Thread: When is the concentration greatest?

The concentration C of insulin in the bloodstream t hours after injection into muscle tissue is

C(t)=4t/2+t^3

When is the concentration greatest? t=?

take the derivative of C w/r to time, set C'(t) = 0 and solve for critical value(s) of t, then use the 1st derivative test to check which critical value(s) yields a minimum.

Originally Posted by skeeter

take the derivative of C w/r to time, set C'(t) = 0 and solve for critical value(s) of t, then use the 1st derivative test to check which critical value(s) yields a minimum.

Could you help me get the derivative

this derivative is fairly basic ... use the quotient rule and show what you get for a derivative.

Originally Posted by skeeter

this derivative is fairly basic ... use the quotient rule and show what you get for a derivative.

Is this right? (2+t^3)[4t]-(4t)[2+t^3]
(2+t^3)(4)-(4t)(3t^2)
(8t^3)-(12t^3)
-4t^3

no

S.O.S. Mathematics CyberBoard :: View topic - When is concentration greatest?
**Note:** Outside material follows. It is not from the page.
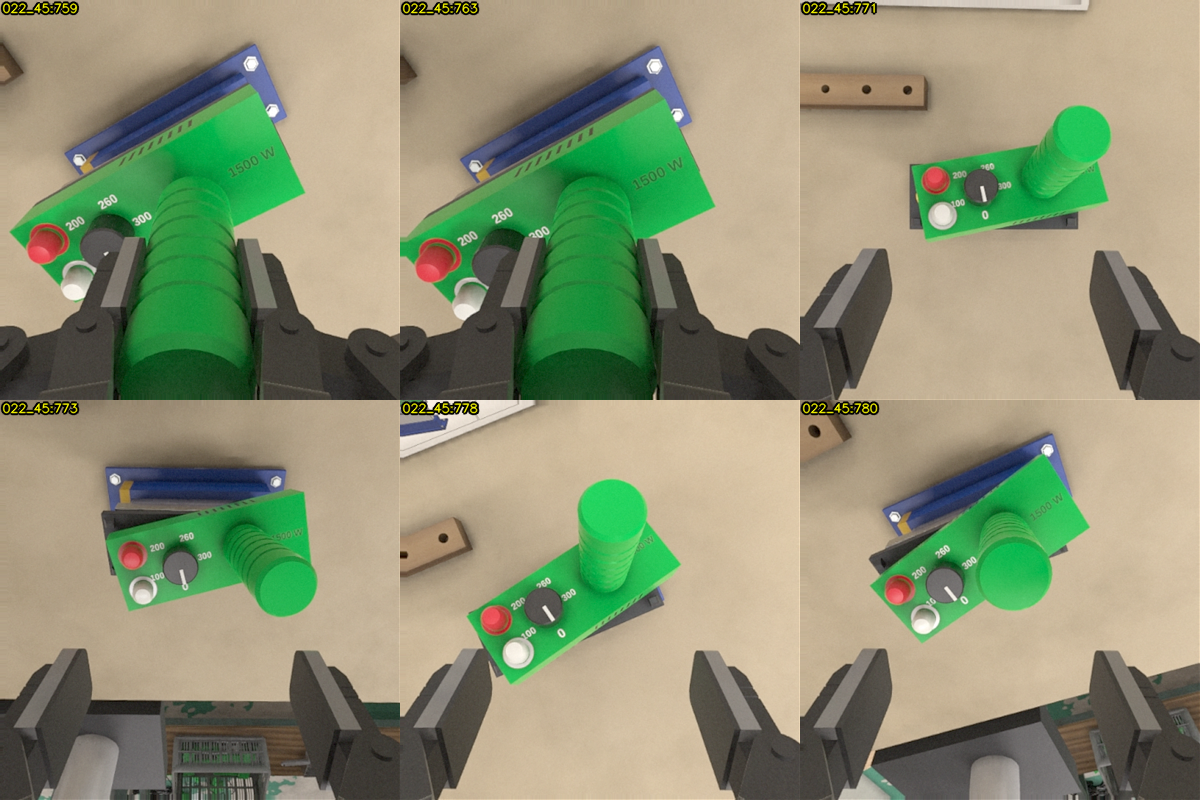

Originally Posted by skeeter

no

S.O.S. Mathematics CyberBoard :: View topic - When is concentration greatest?

What do I do with 8-8t^(3)/ (2+t^3)^2

Originally Posted by bgwarhawk

What do I do with 8-8t^(3)/ (2+t^3)^2

*Cough*

Originally Posted by skeeter

take the derivative of C w/r to time, set C'(t) = 0 and solve for critical value(s) of t, then use the 1st derivative test to check which critical value(s) yields a minimum.

So solve etc.

Originally Posted by mr fantastic

*Cough*


So solve etc.

How do I get t= if I get t^3=1???

Originally Posted by bgwarhawk

How do I get t= if I get t^3=1???

cube root...

What do I do with the 1?

Originally Posted by bgwarhawk

What do I do with the 1?

Originally Posted by skeeter

take the derivative of C w/r to time, set C'(t) = 0 and solve for critical value(s) of t, then use the 1st derivative test to check which critical value(s) yields a minimum.

t = 1 is the critical value in this case and you are checking if there is a maximum. But the idea is the same.